Wednesday, September 17, 2008

McCain/Palin Ticket Will Continue BushLies As Policy

Last week, Republican presidential candidate Sen. John McCain said his running mate, Alaska Gov. Sarah Palin, hadn't sought earmarks or special-interest spending from Congress, presenting her as a fiscal conservative. But state records show Gov. Palin has asked U.S. taxpayers to fund $453 million in specific Alaska projects over the past two years.


These projects include more than $130 million in federal funds that would benefit Alaska's fishing industry and an additional $9 million to help Alaska oil companies. She also has sought $4.5 million to upgrade an airport on a Bering Sea island that has a year-round population of less than 100.


Wonder how may poor people fly around the barrier islands of Alaska?


I live near one of those private airports and the sound of the newest, latest-greatest personal jets makes one think one must be living in Iraq, or some other military hot spot.

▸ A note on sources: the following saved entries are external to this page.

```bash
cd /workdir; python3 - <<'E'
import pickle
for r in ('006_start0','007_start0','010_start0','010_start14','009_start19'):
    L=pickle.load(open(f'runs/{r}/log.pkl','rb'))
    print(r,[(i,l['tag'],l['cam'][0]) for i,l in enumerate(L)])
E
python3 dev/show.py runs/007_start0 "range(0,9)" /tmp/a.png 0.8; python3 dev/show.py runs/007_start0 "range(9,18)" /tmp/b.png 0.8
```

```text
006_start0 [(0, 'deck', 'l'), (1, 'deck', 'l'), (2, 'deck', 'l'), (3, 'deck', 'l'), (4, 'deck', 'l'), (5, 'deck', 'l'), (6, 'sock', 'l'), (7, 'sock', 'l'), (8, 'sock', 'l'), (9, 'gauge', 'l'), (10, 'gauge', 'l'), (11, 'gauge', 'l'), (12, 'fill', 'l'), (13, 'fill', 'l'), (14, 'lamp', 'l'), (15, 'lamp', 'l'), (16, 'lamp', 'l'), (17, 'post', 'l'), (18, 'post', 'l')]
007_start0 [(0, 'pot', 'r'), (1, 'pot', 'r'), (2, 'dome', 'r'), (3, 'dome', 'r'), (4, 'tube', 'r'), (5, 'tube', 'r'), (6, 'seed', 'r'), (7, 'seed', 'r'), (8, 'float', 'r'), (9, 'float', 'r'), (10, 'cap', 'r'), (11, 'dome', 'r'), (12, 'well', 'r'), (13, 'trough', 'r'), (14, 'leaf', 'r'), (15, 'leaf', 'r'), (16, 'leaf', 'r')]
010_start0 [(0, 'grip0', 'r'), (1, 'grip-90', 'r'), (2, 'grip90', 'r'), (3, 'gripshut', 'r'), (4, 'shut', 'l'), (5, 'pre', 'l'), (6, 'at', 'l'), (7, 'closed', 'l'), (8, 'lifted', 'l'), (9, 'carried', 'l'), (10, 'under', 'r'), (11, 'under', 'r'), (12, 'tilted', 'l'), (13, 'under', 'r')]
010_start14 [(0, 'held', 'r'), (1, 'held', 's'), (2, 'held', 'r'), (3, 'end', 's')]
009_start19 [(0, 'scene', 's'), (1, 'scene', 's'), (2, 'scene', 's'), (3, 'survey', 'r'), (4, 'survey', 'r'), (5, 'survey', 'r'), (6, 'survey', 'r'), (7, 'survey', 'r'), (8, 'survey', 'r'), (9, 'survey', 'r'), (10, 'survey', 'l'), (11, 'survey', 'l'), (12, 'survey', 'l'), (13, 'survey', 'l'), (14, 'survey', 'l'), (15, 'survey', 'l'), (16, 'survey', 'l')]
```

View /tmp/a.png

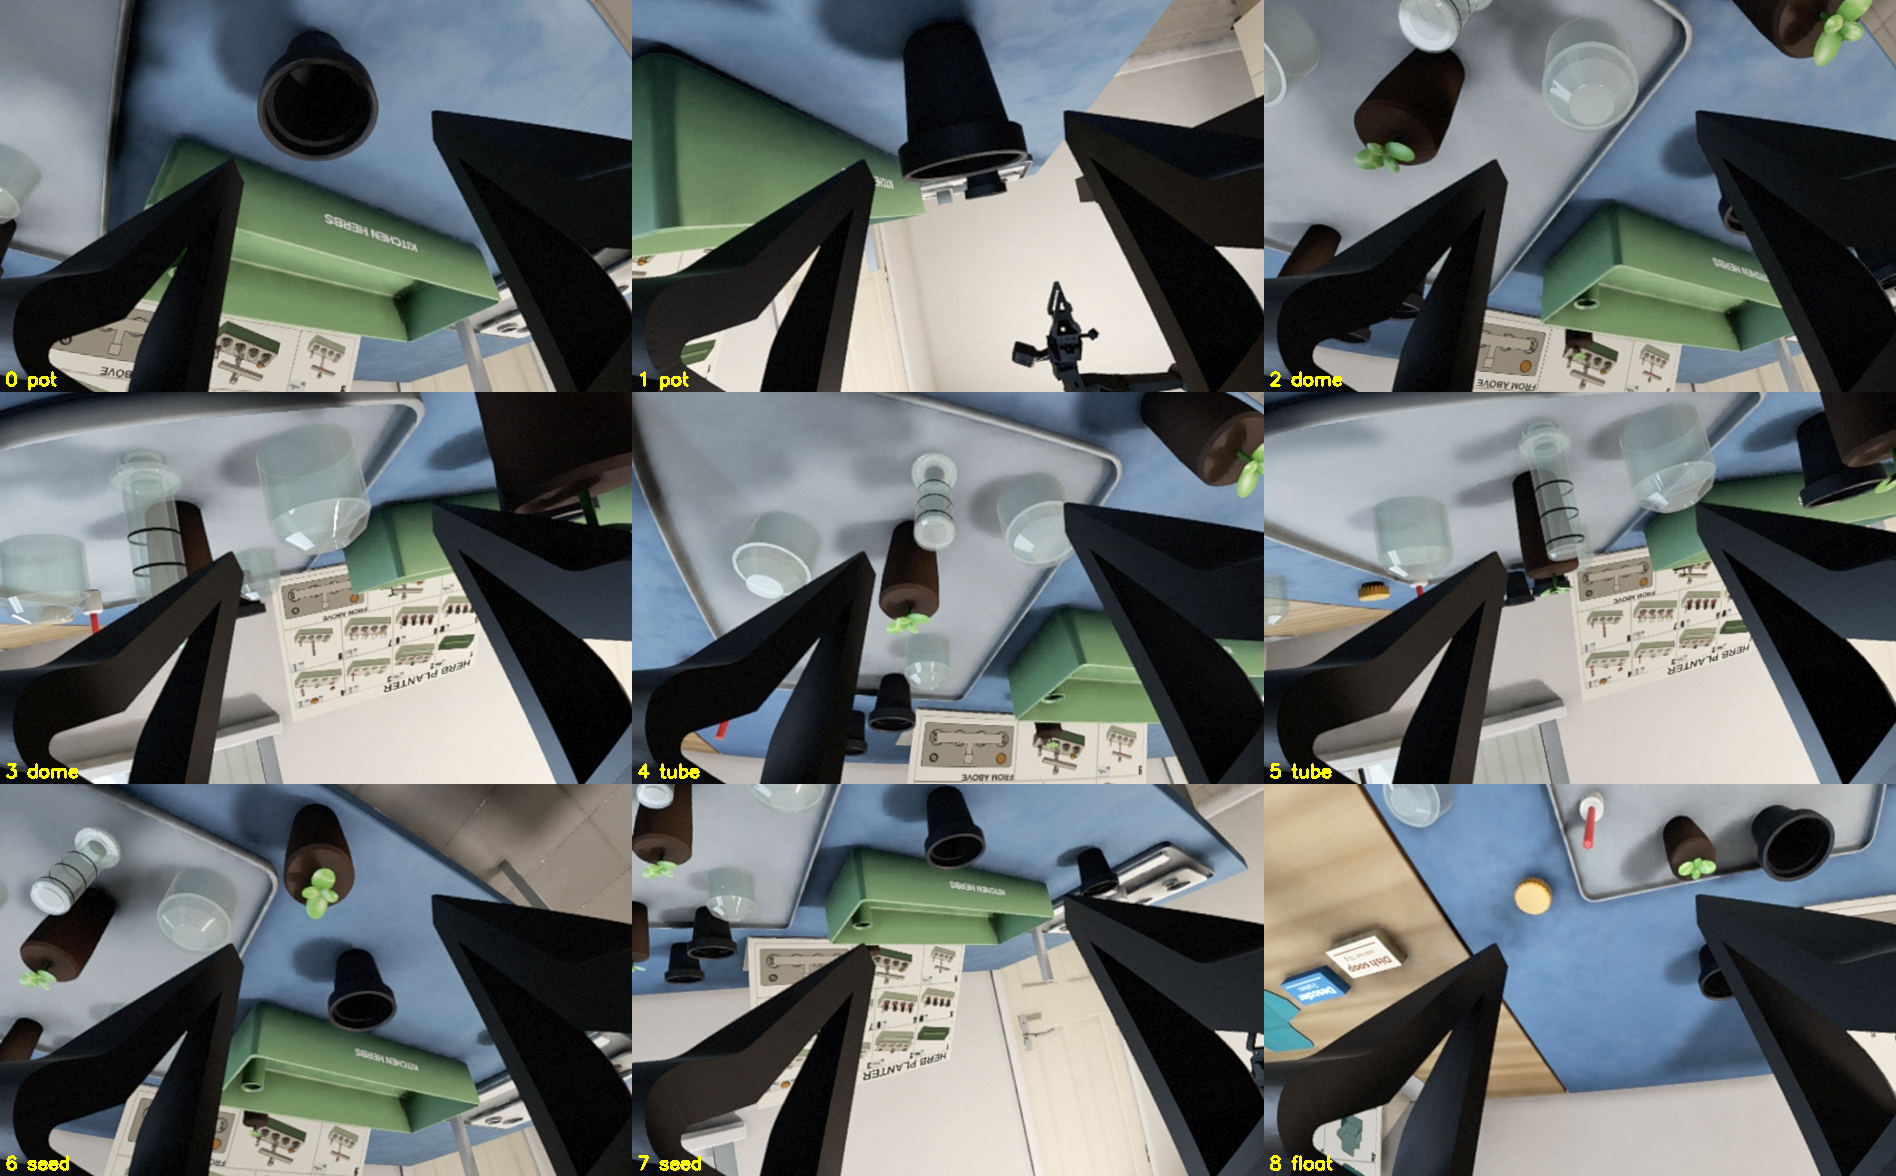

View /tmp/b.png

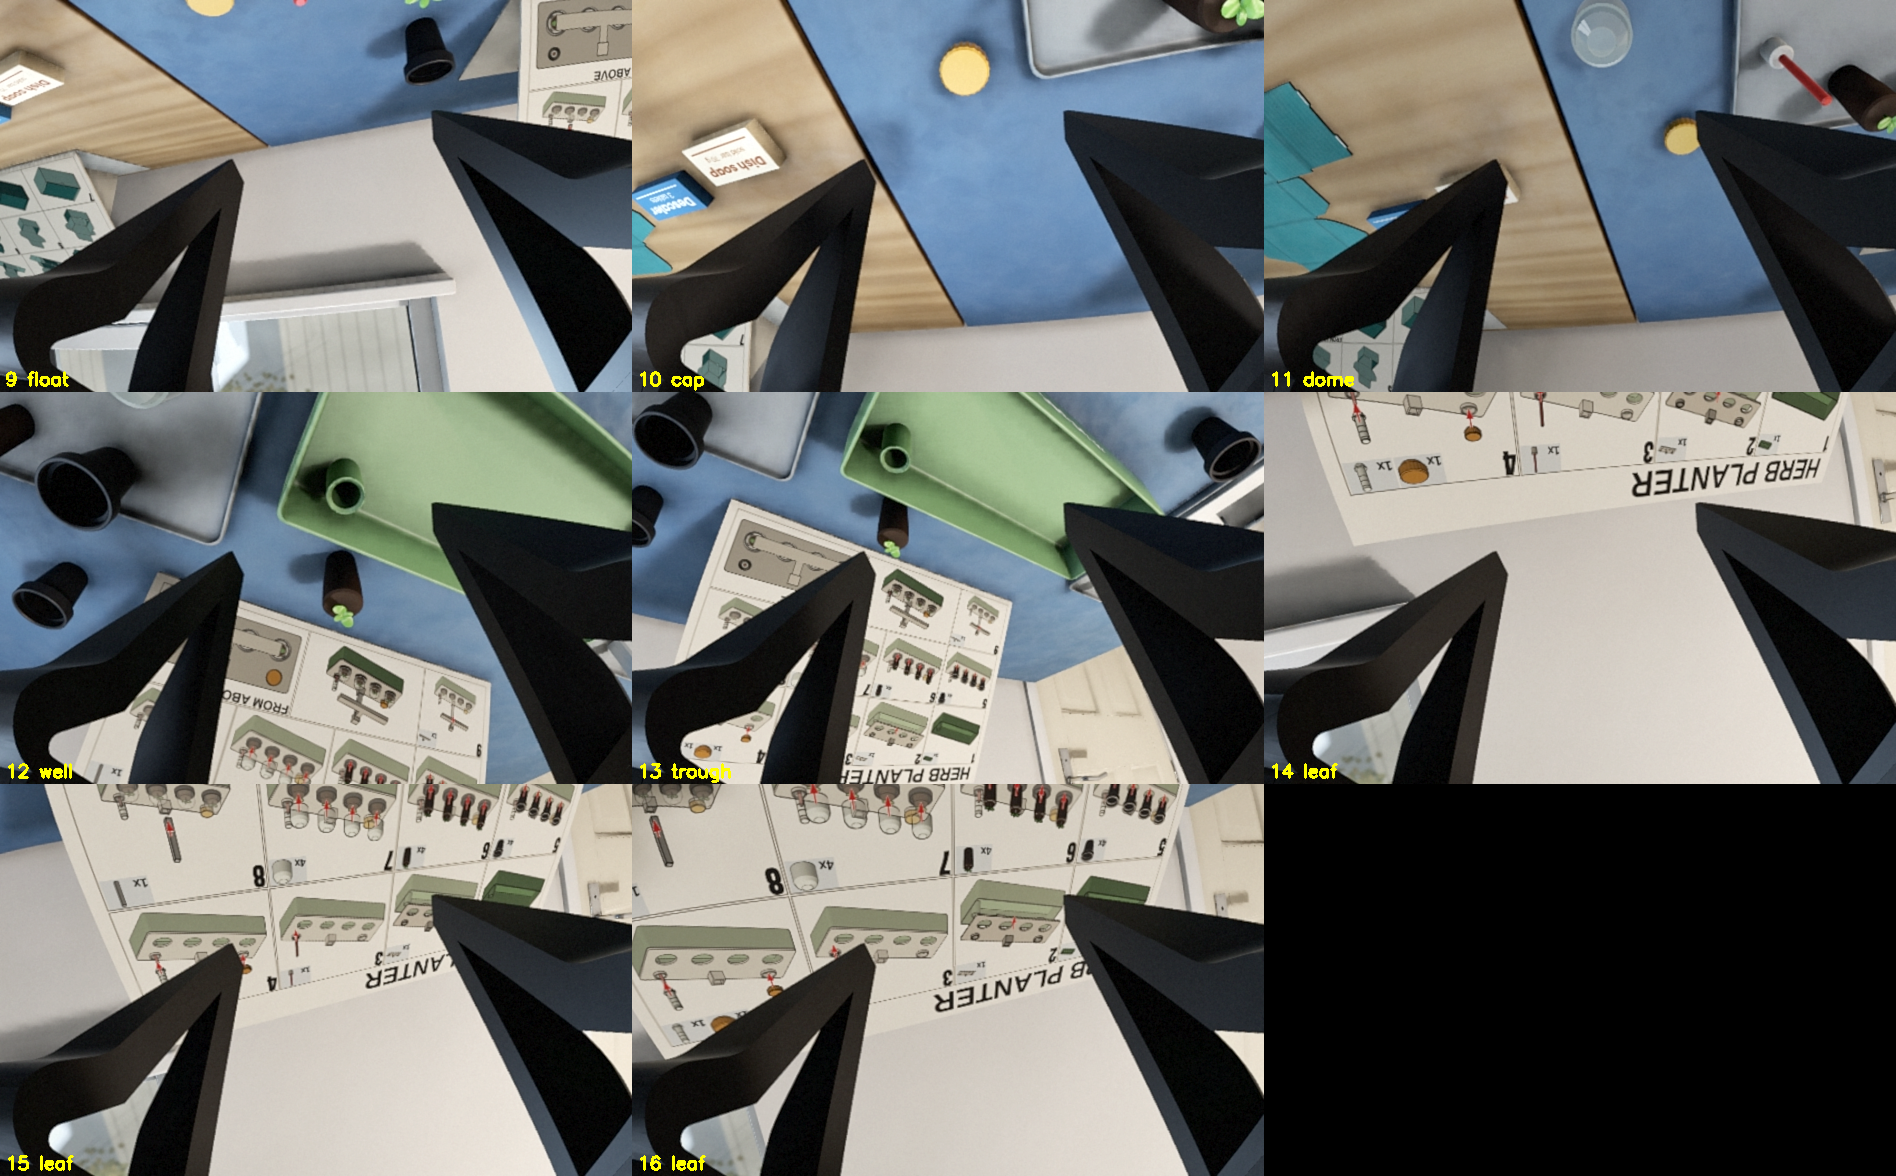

Saw an article not long ago that pretty much said that private airports are not getting the security they should be getting, post 9/11 and all. Apparently when it comes to flying without being made to feel like a criminal or having your 5 year old kid's name on the watch-list, get rich quick! (oops, nevermind, Ted Kennedy was on a watch-list of somekind, for months. Maybe this rule of thumb only applies to Republicans.)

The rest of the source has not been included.